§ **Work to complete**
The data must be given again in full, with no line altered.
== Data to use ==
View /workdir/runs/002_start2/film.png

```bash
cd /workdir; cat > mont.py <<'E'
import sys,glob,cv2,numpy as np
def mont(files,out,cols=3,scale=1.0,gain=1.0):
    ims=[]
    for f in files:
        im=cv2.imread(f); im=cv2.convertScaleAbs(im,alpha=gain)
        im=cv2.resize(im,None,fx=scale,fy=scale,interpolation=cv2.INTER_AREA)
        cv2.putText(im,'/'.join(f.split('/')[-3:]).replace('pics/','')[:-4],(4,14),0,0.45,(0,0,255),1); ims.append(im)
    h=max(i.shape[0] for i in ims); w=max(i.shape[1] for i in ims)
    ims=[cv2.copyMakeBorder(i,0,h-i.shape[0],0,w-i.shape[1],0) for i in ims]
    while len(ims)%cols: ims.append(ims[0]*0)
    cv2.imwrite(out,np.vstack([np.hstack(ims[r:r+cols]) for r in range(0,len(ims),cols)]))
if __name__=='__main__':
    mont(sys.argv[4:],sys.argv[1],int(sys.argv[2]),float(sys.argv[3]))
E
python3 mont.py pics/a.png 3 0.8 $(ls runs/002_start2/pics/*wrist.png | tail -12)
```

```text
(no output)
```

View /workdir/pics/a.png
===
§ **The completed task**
View /workdir/runs/002_start2/film.png

```bash
cd /workdir; cat > mont.py <<'E'
import sys,glob,cv2,numpy as np
def mont(files,out,cols=3,scale=1.0,gain=1.0):
    ims=[]
    for f in files:
        im=cv2.imread(f); im=cv2.convertScaleAbs(im,alpha=gain)
        im=cv2.resize(im,None,fx=scale,fy=scale,interpolation=cv2.INTER_AREA)
        cv2.putText(im,'/'.join(f.split('/')[-3:]).replace('pics/','')[:-4],(4,14),0,0.45,(0,0,255),1); ims.append(im)
    h=max(i.shape[0] for i in ims); w=max(i.shape[1] for i in ims)
    ims=[cv2.copyMakeBorder(i,0,h-i.shape[0],0,w-i.shape[1],0) for i in ims]
    while len(ims)%cols: ims.append(ims[0]*0)
    cv2.imwrite(out,np.vstack([np.hstack(ims[r:r+cols]) for r in range(0,len(ims),cols)]))
if __name__=='__main__':
    mont(sys.argv[4:],sys.argv[1],int(sys.argv[2]),float(sys.argv[3]))
E
python3 mont.py pics/a.png 3 0.8 $(ls runs/002_start2/pics/*wrist.png | tail -12)
```

```text
(no output)
```

View /workdir/pics/a.png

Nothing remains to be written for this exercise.